La Camera vota contro l’autorizzazione a procedere su Craxi. Del Turco segretario

Il governo Ciampi, che era appena stato costituito, dopo le mancate autorizzazioni a procedere, si trovò in crisi. I ministri del Pds, dei Verdi e del Pri si dimisero immediatamente. Me lo preannunciò Petruccioli subito dopo il voto, appena fuori da Montecitorio. La sera mi recai al Rafael (arrivò anche Berlusconi), con mio figlio Ferruccio, e non si respirava aria di festa. Craxi, che mi abbracciò, mi lesse la dichiarazione del “presidente del Cln Alta Italia Francesco Saverio Borrelli” (6), come lo definì. Era solo stato conquistato qualche giorno di più. Di lì a poco verrà abolita anche l’autorizzazione a procedere. Il Parlamento era sotto schiaffo e chi comandava era il Pool di Milano col sostegno del presidente Oscar Luigi Scalfaro, che di lì poco verrà investito dal ciclone delle tangenti Sisde e risponderà con un insolito j’accuse. Intanto il furore popolare aveva raggiunto l’apice, Di Pietro era diventato il leader del 90% degli italiani, centinaia di parlamentari erano inquisiti e altre centinaia di politici e pubblici amministratori erano finiti in carcere.
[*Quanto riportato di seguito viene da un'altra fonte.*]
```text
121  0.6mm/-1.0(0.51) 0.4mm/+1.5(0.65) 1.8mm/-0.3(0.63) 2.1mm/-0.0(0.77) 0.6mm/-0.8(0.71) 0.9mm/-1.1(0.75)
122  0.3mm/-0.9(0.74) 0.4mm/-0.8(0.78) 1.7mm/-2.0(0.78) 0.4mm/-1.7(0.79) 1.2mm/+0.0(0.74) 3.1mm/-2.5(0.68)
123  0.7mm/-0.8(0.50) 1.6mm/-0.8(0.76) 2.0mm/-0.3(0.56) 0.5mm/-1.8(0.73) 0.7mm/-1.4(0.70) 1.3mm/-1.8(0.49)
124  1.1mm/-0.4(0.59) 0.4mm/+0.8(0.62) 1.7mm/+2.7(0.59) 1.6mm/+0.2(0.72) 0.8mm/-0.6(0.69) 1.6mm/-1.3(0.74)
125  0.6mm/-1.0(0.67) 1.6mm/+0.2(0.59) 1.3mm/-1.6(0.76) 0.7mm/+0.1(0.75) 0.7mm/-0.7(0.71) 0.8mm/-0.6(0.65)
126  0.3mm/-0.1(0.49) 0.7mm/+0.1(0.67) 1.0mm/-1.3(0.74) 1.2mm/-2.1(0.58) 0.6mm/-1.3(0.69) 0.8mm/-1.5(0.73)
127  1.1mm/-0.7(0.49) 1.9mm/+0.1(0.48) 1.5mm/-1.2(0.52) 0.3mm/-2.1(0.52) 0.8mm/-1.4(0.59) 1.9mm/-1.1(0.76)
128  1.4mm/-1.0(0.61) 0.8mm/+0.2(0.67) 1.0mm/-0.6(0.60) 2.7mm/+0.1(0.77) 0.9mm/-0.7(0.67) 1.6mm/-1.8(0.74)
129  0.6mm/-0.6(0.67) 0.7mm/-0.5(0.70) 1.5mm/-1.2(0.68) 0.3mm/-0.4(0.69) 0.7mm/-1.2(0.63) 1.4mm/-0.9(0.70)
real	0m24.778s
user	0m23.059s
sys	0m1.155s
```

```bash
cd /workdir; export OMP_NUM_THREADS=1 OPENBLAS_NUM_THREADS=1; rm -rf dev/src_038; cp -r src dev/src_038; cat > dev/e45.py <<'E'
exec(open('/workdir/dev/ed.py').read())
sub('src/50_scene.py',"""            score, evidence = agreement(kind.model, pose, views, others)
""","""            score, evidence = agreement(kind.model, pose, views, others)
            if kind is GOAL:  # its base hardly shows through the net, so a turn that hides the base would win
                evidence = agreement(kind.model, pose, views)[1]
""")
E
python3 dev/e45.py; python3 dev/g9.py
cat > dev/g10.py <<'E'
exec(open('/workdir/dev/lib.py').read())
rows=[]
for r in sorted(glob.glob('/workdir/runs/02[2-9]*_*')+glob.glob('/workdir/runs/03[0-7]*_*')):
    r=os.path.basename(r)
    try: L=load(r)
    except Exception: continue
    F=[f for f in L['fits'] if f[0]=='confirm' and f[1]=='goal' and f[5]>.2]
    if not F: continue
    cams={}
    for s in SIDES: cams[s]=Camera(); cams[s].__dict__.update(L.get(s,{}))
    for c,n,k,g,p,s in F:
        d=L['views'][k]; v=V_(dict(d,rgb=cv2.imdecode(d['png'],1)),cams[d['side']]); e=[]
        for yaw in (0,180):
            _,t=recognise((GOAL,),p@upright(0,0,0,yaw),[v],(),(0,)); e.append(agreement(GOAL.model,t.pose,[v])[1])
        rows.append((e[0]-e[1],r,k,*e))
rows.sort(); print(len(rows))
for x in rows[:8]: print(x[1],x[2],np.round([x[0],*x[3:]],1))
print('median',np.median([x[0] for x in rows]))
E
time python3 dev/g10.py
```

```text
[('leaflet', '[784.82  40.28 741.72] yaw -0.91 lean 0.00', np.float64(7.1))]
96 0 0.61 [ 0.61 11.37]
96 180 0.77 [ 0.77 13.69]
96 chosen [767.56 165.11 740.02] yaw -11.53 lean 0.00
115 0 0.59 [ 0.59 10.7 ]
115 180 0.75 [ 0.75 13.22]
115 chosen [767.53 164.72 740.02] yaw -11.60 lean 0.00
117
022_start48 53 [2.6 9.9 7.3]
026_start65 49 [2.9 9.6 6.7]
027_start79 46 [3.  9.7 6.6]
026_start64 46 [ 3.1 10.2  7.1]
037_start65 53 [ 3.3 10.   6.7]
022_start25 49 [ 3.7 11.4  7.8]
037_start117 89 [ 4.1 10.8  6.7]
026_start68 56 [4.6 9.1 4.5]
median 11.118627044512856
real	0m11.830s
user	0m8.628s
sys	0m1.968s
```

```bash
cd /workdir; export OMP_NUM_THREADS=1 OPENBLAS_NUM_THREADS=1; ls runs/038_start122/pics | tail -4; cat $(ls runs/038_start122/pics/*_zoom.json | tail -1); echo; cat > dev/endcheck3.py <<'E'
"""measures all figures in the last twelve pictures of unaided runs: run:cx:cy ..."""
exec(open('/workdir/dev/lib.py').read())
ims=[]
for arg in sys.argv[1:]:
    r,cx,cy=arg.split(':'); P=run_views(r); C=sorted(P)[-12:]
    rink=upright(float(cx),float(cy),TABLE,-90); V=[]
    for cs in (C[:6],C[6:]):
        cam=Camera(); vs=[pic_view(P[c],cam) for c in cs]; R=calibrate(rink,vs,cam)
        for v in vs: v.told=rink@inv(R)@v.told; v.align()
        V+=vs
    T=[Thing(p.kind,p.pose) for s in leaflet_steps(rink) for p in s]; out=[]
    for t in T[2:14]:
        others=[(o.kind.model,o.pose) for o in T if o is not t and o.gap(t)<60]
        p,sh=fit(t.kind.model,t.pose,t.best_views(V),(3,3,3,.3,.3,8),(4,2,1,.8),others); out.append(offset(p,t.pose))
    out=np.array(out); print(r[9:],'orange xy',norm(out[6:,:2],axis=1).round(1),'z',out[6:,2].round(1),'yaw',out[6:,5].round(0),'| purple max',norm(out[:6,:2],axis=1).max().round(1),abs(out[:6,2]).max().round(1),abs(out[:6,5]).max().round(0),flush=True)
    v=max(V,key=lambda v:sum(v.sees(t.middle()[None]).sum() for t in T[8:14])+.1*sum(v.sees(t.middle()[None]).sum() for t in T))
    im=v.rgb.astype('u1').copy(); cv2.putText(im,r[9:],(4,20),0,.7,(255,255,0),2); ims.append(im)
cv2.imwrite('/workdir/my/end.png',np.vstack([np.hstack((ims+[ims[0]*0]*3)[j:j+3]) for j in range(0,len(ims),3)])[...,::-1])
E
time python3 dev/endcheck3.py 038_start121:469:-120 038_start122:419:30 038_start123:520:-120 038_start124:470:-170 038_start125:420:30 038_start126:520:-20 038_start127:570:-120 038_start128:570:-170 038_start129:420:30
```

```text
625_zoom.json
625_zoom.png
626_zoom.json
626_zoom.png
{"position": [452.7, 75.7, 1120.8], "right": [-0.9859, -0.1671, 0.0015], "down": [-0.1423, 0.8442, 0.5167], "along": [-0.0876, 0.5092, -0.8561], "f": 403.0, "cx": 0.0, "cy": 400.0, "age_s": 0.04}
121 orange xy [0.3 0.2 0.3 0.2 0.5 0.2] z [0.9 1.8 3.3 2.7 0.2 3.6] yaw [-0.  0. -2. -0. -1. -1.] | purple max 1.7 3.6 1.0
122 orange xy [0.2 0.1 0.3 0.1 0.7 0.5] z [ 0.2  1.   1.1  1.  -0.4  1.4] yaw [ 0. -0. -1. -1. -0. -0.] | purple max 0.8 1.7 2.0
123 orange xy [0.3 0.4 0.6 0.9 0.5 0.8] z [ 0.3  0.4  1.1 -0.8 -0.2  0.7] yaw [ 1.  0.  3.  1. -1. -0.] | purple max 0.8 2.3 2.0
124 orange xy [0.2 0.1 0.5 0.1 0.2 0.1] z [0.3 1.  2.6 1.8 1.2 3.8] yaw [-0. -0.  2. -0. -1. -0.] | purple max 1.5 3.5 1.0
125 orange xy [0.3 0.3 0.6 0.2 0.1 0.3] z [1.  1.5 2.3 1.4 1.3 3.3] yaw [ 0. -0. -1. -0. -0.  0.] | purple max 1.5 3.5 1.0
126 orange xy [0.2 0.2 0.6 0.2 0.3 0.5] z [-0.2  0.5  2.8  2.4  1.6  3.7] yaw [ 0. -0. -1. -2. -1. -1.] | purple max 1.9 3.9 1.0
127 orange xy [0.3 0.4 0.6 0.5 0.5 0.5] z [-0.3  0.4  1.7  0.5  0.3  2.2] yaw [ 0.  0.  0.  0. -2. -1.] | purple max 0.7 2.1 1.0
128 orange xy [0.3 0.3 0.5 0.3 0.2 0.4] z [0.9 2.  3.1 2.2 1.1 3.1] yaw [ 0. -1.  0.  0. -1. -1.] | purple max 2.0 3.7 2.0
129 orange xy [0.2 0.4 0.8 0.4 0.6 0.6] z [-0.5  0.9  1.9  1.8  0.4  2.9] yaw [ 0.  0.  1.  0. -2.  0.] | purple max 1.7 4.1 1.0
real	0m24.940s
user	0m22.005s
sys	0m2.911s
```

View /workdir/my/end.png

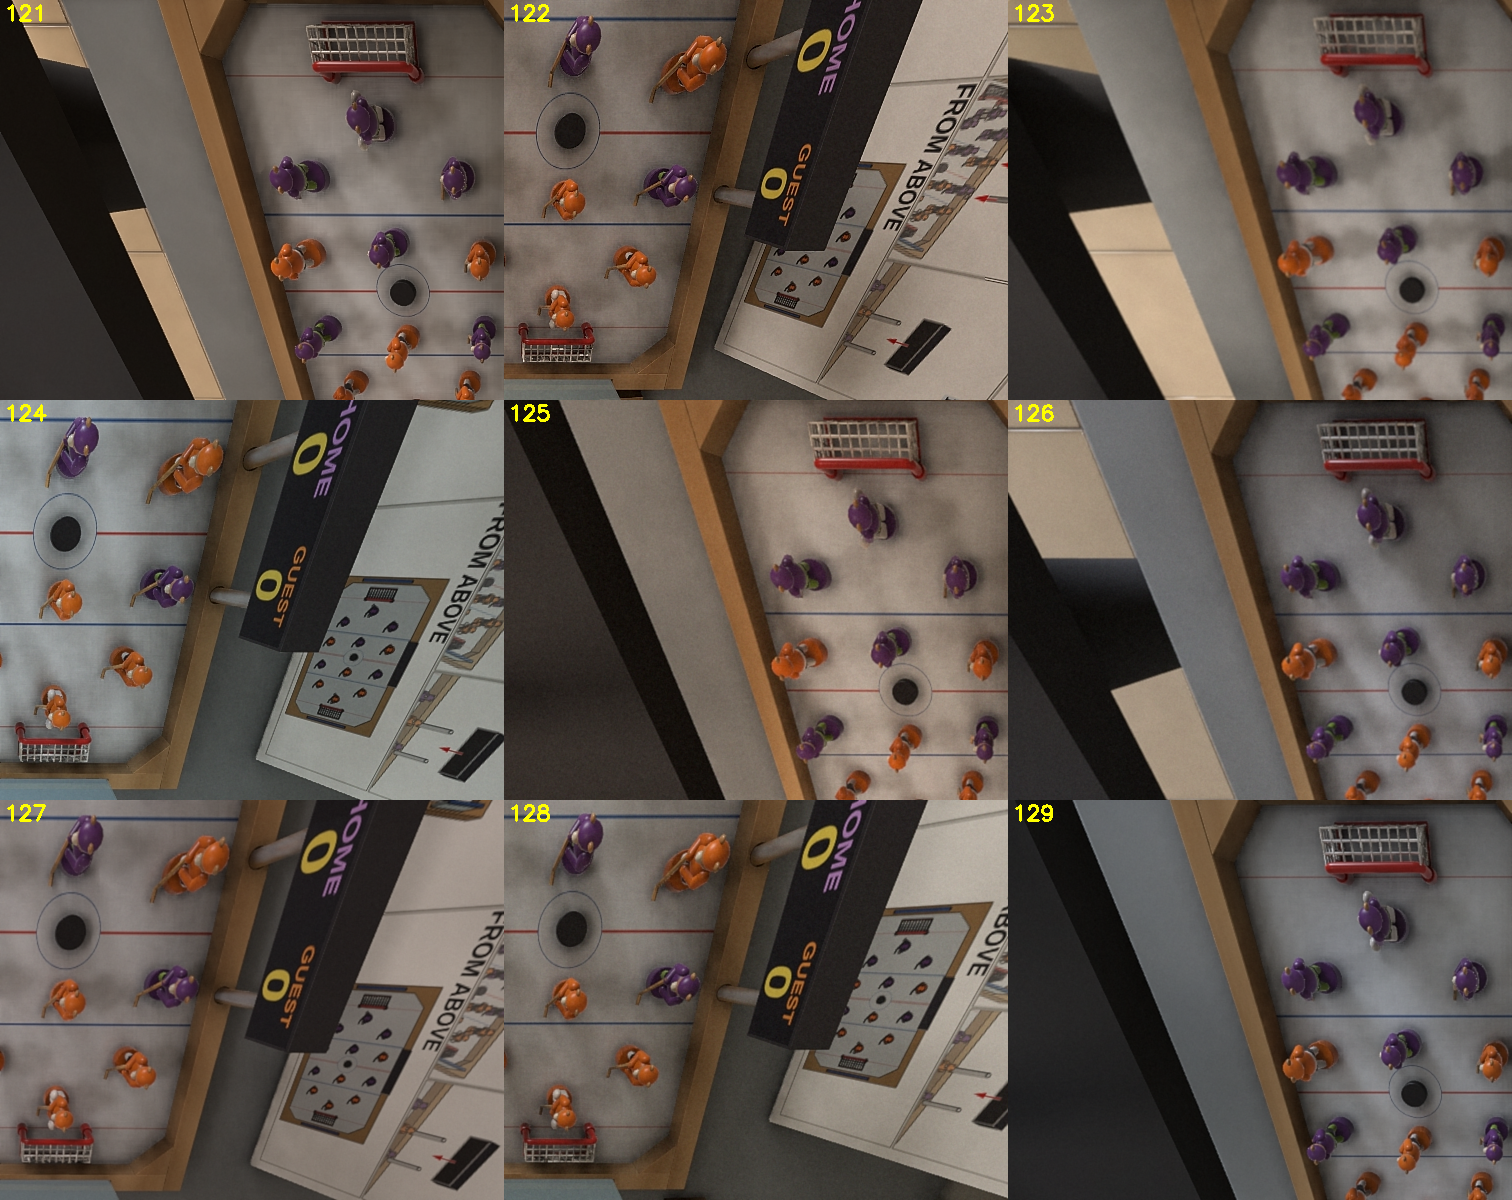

E c’è anche la gogna politica. Dopo il comizio di Occhetto in piazza Navona si radunano alcune centinaia di manifestanti dinnanzi al Rafael, il 30 aprile, circondando l’hotel, e all’uscita di Craxi si esercitano al vergognoso tiro delle monetine. Le immagini saranno il simbolo dell’aggressività del giustizialismo di sinistra.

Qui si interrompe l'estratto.